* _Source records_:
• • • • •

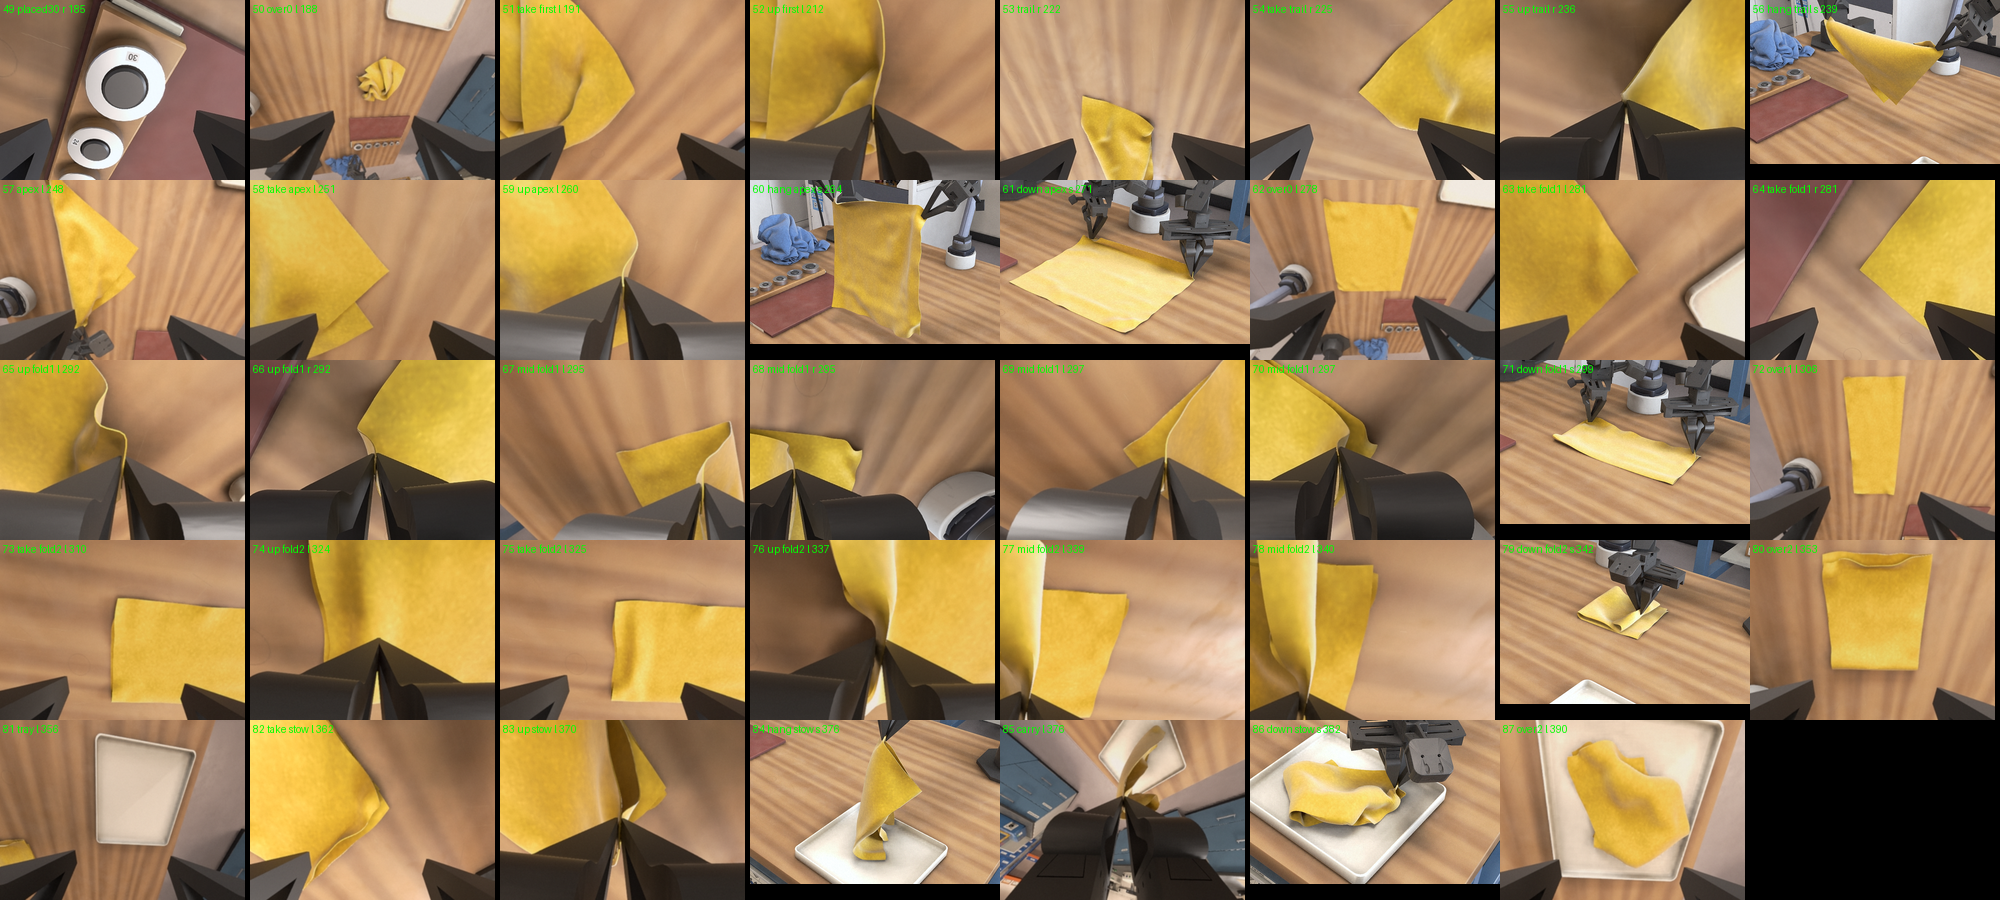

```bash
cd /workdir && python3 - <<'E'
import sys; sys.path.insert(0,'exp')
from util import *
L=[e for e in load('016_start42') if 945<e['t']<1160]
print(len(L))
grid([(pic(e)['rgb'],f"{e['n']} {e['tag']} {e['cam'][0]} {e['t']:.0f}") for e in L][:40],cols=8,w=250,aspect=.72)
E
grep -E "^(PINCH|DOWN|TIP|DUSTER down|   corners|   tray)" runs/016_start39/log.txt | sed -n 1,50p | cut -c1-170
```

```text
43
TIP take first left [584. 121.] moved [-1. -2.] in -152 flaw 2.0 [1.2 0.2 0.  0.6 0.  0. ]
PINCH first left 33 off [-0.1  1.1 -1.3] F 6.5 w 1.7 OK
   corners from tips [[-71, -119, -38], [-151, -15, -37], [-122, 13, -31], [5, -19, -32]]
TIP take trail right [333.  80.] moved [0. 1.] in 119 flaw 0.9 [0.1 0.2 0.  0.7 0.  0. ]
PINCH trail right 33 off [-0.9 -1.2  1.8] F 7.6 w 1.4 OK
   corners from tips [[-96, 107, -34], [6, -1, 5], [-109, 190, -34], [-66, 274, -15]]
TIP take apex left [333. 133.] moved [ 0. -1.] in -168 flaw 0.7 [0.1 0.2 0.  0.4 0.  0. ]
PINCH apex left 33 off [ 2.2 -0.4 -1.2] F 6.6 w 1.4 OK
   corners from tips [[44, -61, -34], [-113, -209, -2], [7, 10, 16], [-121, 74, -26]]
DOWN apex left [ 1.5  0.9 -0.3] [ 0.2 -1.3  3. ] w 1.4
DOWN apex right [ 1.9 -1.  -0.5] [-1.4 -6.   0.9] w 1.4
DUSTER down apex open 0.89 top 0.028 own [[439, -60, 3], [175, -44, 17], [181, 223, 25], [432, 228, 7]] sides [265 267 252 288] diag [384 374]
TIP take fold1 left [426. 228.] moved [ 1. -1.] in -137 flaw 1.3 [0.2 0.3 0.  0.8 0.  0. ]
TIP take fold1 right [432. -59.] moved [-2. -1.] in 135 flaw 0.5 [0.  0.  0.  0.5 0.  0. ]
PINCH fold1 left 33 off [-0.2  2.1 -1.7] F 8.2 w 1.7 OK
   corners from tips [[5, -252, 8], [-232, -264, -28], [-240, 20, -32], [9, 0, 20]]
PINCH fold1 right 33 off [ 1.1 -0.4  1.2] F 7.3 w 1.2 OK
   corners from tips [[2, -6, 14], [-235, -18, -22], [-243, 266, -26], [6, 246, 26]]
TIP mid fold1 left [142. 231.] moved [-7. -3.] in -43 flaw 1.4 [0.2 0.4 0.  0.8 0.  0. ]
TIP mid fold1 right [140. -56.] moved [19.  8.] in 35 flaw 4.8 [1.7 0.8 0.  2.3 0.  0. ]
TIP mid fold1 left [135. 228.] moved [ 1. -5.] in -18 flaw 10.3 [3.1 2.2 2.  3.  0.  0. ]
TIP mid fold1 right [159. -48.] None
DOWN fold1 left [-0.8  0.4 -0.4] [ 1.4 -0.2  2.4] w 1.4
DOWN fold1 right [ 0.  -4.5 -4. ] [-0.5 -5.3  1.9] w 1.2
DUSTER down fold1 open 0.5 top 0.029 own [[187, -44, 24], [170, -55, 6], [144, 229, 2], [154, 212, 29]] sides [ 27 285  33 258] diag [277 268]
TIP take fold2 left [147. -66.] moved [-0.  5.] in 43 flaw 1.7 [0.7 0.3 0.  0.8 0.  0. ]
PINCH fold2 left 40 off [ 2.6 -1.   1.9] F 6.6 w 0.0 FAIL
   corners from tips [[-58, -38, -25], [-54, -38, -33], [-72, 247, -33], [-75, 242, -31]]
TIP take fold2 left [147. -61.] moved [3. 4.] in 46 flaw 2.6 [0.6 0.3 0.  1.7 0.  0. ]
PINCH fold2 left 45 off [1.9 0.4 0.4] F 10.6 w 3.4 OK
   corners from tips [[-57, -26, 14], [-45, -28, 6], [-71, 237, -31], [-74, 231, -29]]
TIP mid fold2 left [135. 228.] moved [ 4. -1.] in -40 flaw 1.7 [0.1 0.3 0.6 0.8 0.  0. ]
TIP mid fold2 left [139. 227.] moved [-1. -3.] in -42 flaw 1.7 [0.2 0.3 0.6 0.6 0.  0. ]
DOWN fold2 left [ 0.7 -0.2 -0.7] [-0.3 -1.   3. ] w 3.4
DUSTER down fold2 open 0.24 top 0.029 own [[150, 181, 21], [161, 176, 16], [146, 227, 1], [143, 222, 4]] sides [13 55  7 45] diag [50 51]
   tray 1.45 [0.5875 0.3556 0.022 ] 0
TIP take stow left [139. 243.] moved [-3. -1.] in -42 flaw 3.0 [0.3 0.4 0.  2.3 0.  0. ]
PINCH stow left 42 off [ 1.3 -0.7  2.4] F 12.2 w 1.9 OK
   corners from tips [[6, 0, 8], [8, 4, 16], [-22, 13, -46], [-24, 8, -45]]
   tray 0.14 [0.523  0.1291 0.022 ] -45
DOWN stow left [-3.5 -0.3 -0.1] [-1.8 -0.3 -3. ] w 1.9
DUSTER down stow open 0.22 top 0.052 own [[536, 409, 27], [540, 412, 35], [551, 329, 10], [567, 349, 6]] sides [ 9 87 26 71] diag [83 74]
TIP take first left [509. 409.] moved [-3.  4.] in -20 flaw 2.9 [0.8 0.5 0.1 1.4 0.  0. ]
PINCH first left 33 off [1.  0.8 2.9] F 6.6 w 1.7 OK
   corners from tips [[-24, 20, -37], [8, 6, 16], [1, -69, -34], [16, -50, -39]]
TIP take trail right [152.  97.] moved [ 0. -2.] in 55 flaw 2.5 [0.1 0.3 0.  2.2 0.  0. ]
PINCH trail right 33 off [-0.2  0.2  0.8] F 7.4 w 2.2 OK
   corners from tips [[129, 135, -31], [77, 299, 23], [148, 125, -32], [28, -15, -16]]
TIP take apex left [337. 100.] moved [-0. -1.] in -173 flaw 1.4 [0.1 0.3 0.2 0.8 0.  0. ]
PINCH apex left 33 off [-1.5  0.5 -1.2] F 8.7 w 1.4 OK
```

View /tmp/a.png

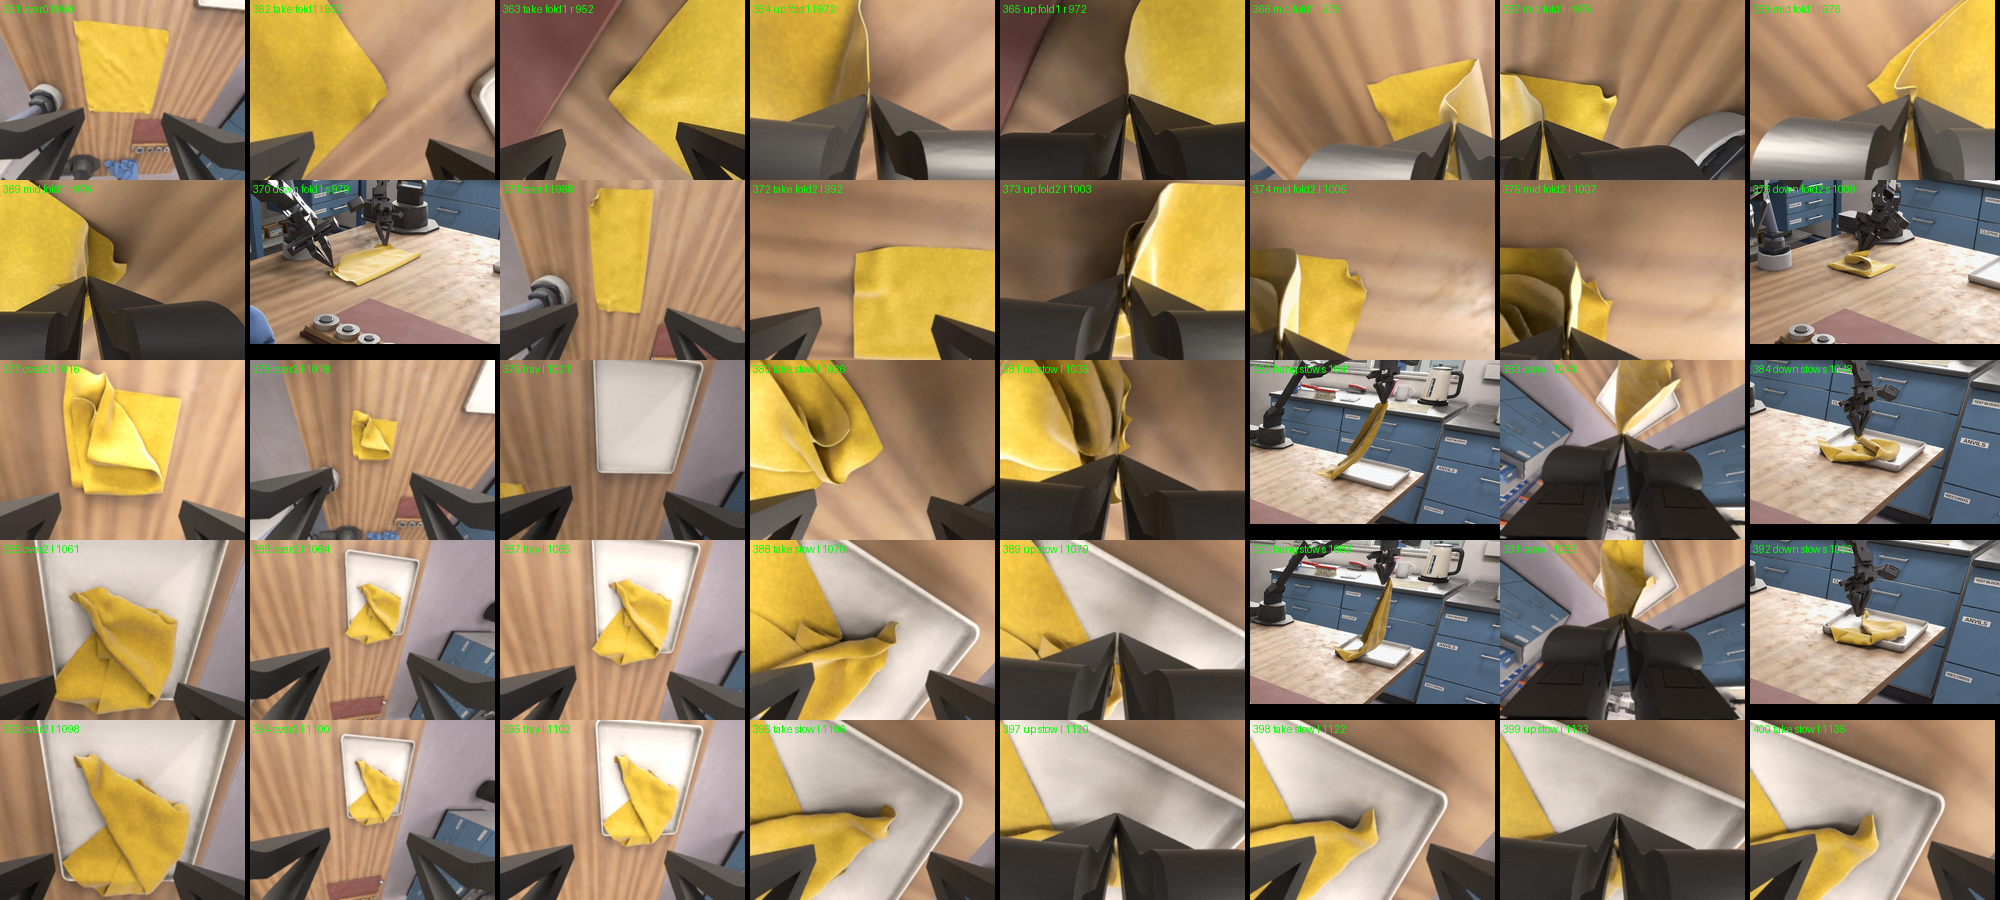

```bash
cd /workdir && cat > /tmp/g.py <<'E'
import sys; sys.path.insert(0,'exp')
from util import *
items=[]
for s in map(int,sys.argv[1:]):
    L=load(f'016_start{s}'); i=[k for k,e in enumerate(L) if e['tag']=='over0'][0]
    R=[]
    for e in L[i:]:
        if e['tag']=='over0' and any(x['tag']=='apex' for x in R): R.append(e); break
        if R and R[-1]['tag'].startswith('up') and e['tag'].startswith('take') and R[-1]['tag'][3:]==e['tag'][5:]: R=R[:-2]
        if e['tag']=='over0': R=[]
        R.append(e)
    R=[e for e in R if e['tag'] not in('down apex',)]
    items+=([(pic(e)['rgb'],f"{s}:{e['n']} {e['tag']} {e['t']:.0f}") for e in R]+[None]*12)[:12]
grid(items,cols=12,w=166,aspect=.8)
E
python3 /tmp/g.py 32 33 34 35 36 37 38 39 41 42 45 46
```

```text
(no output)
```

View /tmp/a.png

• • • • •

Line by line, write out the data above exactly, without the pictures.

```bash
cd /workdir && python3 - <<'E'
import sys; sys.path.insert(0,'exp')
from util import *
L=[e for e in load('016_start42') if 945<e['t']<1160]
print(len(L))
grid([(pic(e)['rgb'],f"{e['n']} {e['tag']} {e['cam'][0]} {e['t']:.0f}") for e in L][:40],cols=8,w=250,aspect=.72)
E
grep -E "^(PINCH|DOWN|TIP|DUSTER down|   corners|   tray)" runs/016_start39/log.txt | sed -n 1,50p | cut -c1-170
```

```text
43
TIP take first left [584. 121.] moved [-1. -2.] in -152 flaw 2.0 [1.2 0.2 0.  0.6 0.  0. ]
PINCH first left 33 off [-0.1  1.1 -1.3] F 6.5 w 1.7 OK
   corners from tips [[-71, -119, -38], [-151, -15, -37], [-122, 13, -31], [5, -19, -32]]
TIP take trail right [333.  80.] moved [0. 1.] in 119 flaw 0.9 [0.1 0.2 0.  0.7 0.  0. ]
PINCH trail right 33 off [-0.9 -1.2  1.8] F 7.6 w 1.4 OK
   corners from tips [[-96, 107, -34], [6, -1, 5], [-109, 190, -34], [-66, 274, -15]]
TIP take apex left [333. 133.] moved [ 0. -1.] in -168 flaw 0.7 [0.1 0.2 0.  0.4 0.  0. ]
PINCH apex left 33 off [ 2.2 -0.4 -1.2] F 6.6 w 1.4 OK
   corners from tips [[44, -61, -34], [-113, -209, -2], [7, 10, 16], [-121, 74, -26]]
DOWN apex left [ 1.5  0.9 -0.3] [ 0.2 -1.3  3. ] w 1.4
DOWN apex right [ 1.9 -1.  -0.5] [-1.4 -6.   0.9] w 1.4
DUSTER down apex open 0.89 top 0.028 own [[439, -60, 3], [175, -44, 17], [181, 223, 25], [432, 228, 7]] sides [265 267 252 288] diag [384 374]
TIP take fold1 left [426. 228.] moved [ 1. -1.] in -137 flaw 1.3 [0.2 0.3 0.  0.8 0.  0. ]
TIP take fold1 right [432. -59.] moved [-2. -1.] in 135 flaw 0.5 [0.  0.  0.  0.5 0.  0. ]
PINCH fold1 left 33 off [-0.2  2.1 -1.7] F 8.2 w 1.7 OK
   corners from tips [[5, -252, 8], [-232, -264, -28], [-240, 20, -32], [9, 0, 20]]
PINCH fold1 right 33 off [ 1.1 -0.4  1.2] F 7.3 w 1.2 OK
   corners from tips [[2, -6, 14], [-235, -18, -22], [-243, 266, -26], [6, 246, 26]]
TIP mid fold1 left [142. 231.] moved [-7. -3.] in -43 flaw 1.4 [0.2 0.4 0.  0.8 0.  0. ]
TIP mid fold1 right [140. -56.] moved [19.  8.] in 35 flaw 4.8 [1.7 0.8 0.  2.3 0.  0. ]
TIP mid fold1 left [135. 228.] moved [ 1. -5.] in -18 flaw 10.3 [3.1 2.2 2.  3.  0.  0. ]
TIP mid fold1 right [159. -48.] None
DOWN fold1 left [-0.8  0.4 -0.4] [ 1.4 -0.2  2.4] w 1.4
DOWN fold1 right [ 0.  -4.5 -4. ] [-0.5 -5.3  1.9] w 1.2
DUSTER down fold1 open 0.5 top 0.029 own [[187, -44, 24], [170, -55, 6], [144, 229, 2], [154, 212, 29]] sides [ 27 285  33 258] diag [277 268]
TIP take fold2 left [147. -66.] moved [-0.  5.] in 43 flaw 1.7 [0.7 0.3 0.  0.8 0.  0. ]
PINCH fold2 left 40 off [ 2.6 -1.   1.9] F 6.6 w 0.0 FAIL
   corners from tips [[-58, -38, -25], [-54, -38, -33], [-72, 247, -33], [-75, 242, -31]]
TIP take fold2 left [147. -61.] moved [3. 4.] in 46 flaw 2.6 [0.6 0.3 0.  1.7 0.  0. ]
PINCH fold2 left 45 off [1.9 0.4 0.4] F 10.6 w 3.4 OK
   corners from tips [[-57, -26, 14], [-45, -28, 6], [-71, 237, -31], [-74, 231, -29]]
TIP mid fold2 left [135. 228.] moved [ 4. -1.] in -40 flaw 1.7 [0.1 0.3 0.6 0.8 0.  0. ]
TIP mid fold2 left [139. 227.] moved [-1. -3.] in -42 flaw 1.7 [0.2 0.3 0.6 0.6 0.  0. ]
DOWN fold2 left [ 0.7 -0.2 -0.7] [-0.3 -1.   3. ] w 3.4
DUSTER down fold2 open 0.24 top 0.029 own [[150, 181, 21], [161, 176, 16], [146, 227, 1], [143, 222, 4]] sides [13 55  7 45] diag [50 51]
   tray 1.45 [0.5875 0.3556 0.022 ] 0
TIP take stow left [139. 243.] moved [-3. -1.] in -42 flaw 3.0 [0.3 0.4 0.  2.3 0.  0. ]
PINCH stow left 42 off [ 1.3 -0.7  2.4] F 12.2 w 1.9 OK
   corners from tips [[6, 0, 8], [8, 4, 16], [-22, 13, -46], [-24, 8, -45]]
   tray 0.14 [0.523  0.1291 0.022 ] -45
DOWN stow left [-3.5 -0.3 -0.1] [-1.8 -0.3 -3. ] w 1.9
DUSTER down stow open 0.22 top 0.052 own [[536, 409, 27], [540, 412, 35], [551, 329, 10], [567, 349, 6]] sides [ 9 87 26 71] diag [83 74]
TIP take first left [509. 409.] moved [-3.  4.] in -20 flaw 2.9 [0.8 0.5 0.1 1.4 0.  0. ]
PINCH first left 33 off [1.  0.8 2.9] F 6.6 w 1.7 OK
   corners from tips [[-24, 20, -37], [8, 6, 16], [1, -69, -34], [16, -50, -39]]
TIP take trail right [152.  97.] moved [ 0. -2.] in 55 flaw 2.5 [0.1 0.3 0.  2.2 0.  0. ]
PINCH trail right 33 off [-0.2  0.2  0.8] F 7.4 w 2.2 OK
   corners from tips [[129, 135, -31], [77, 299, 23], [148, 125, -32], [28, -15, -16]]
TIP take apex left [337. 100.] moved [-0. -1.] in -173 flaw 1.4 [0.1 0.3 0.2 0.8 0.  0. ]
PINCH apex left 33 off [-1.5  0.5 -1.2] F 8.7 w 1.4 OK
```

View /tmp/a.png


```bash
cd /workdir && cat > /tmp/g.py <<'E'
import sys; sys.path.insert(0,'exp')
from util import *
items=[]
for s in map(int,sys.argv[1:]):
    L=load(f'016_start{s}'); i=[k for k,e in enumerate(L) if e['tag']=='over0'][0]
    R=[]
    for e in L[i:]:
        if e['tag']=='over0' and any(x['tag']=='apex' for x in R): R.append(e); break
        if R and R[-1]['tag'].startswith('up') and e['tag'].startswith('take') and R[-1]['tag'][3:]==e['tag'][5:]: R=R[:-2]
        if e['tag']=='over0': R=[]
        R.append(e)
    R=[e for e in R if e['tag'] not in('down apex',)]
    items+=([(pic(e)['rgb'],f"{s}:{e['n']} {e['tag']} {e['t']:.0f}") for e in R]+[None]*12)[:12]
grid(items,cols=12,w=166,aspect=.8)
E
python3 /tmp/g.py 32 33 34 35 36 37 38 39 41 42 45 46
```

```text
(no output)
```

View /tmp/a.png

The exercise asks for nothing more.